Participants in the service were chosen to emphasize the importance of family, ecumenicity, the role of women and children in the church. Included are members of Rienstra’s family, representatives of other denominations, women in ministry and the children’s choirs’.
Presiding will be the Rev. Rick Van Haitsma of Beechwood Reformed Church, president of the Holland Classis. Also participating will be Rienstra’s father-in-law, the Rev. Richard Rienstra, pastor emeritus of the Christian Reformed Church. Her brother-in-law, the Rev. Andrew Rienstra, senior pastor of First Reformed Church of Pompton Plains, N.J., will deliver the sermon.

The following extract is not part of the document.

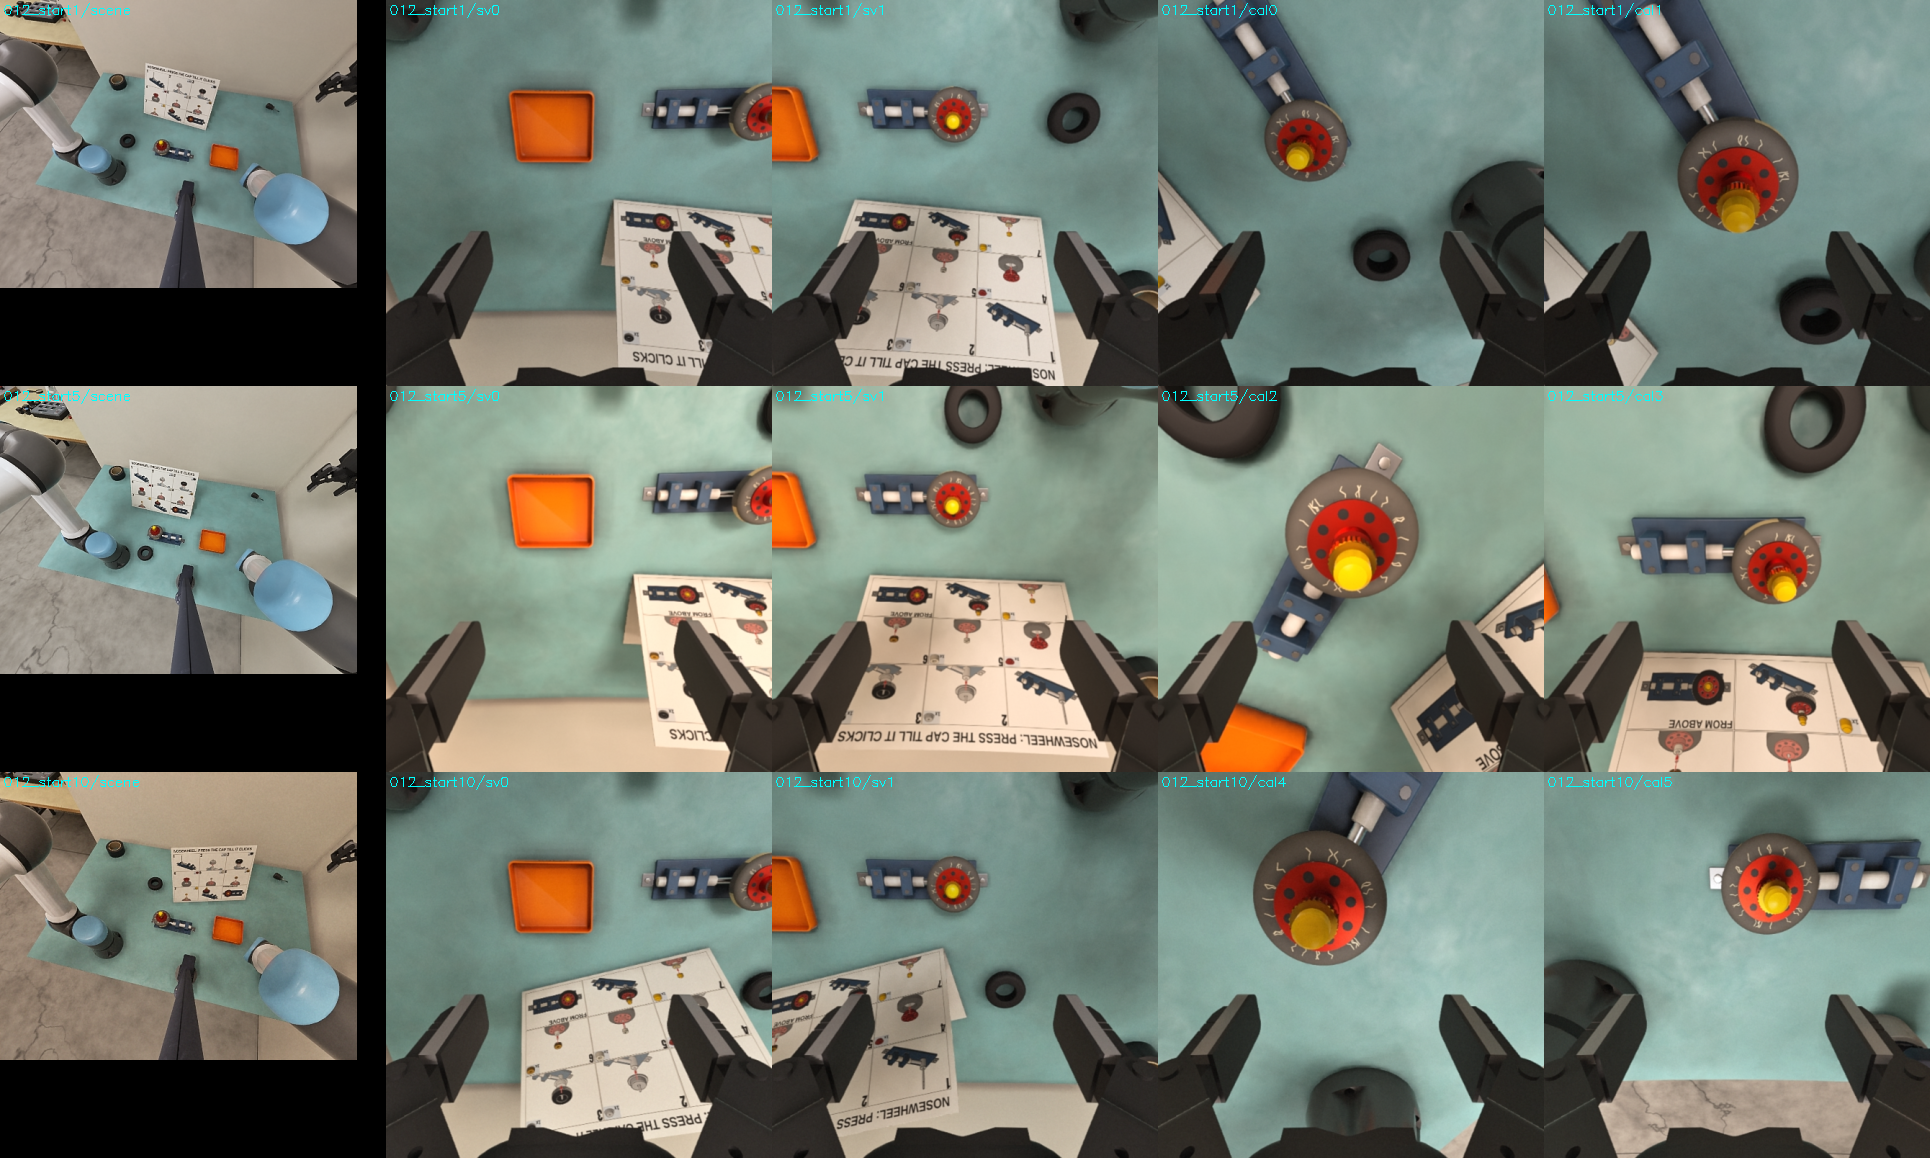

Another brother-in-law, the Rev. Leonard Vander Zee, co-pastor of Eastern Avenue Christian Reformed Church in Grand Rapids, will give the charge to the new pastor. Dr. Marion de Velder, pastor emeritus of Hope Church and former general secretary of RCA, will deliver the charge to the congregation.
Reading scripture will be the Rev. Gerard. Van Heest, chaplain of Hope College; Dr. John Francis, pastor of First United Methodist Church; Rabbi Phillip Sigal of Ahavas Israel, Grand Rapids; and Neva Evenhouse, Western Theological Seminary, senior who served an internship at Port Sheldon Presbyterian Church with Rienstra. Sister Joan Mary Williams, liturgist at St. Francis de Sales Church, will offer the intercessory prayer . . . .
The remarkable thing in the report is not the ordination of a woman into the office of ministry of the Word. This is increasingly being done today. Rather, what is startling is .the report of those who participated in the ceremony in the church. Truly, “ecumenism” was evident. One would conclude that error breeds errors.
One notes, first, the members of the clergy in the C.R.C. participated in the ceremony. Is this participation in ordination into the office of a woman in violation to their own ministerial vows? It seems to me that it is. Surely one ought not to take part in activities in other denominations which are forbidden in one’s own.
But even more disturbing is that a Rabbi and a Roman Catholic nun also participated. True, the Rabbi evidently only read Scripture—presumably the Old Testament. But can one have an unbeliever (for such are all those who deny Christ and His cross) take part in a church service dedicated to the glory of God? And this is done under the guise of practicing “ecumenism”? And a Roman Catholic Sister can offer “intercessory prayer”? One who is charged in the Heidelberg Catechism of “an accursed idolatry” in the celebration of the mass, can make intercessory prayer in this Reformed Church? What would Martin Luther or John Calvin have to say of this? I have no doubt about their judgment.
All this is indication of the wrongness of the path chosen—for error follows upon error til nothing of the truth remains.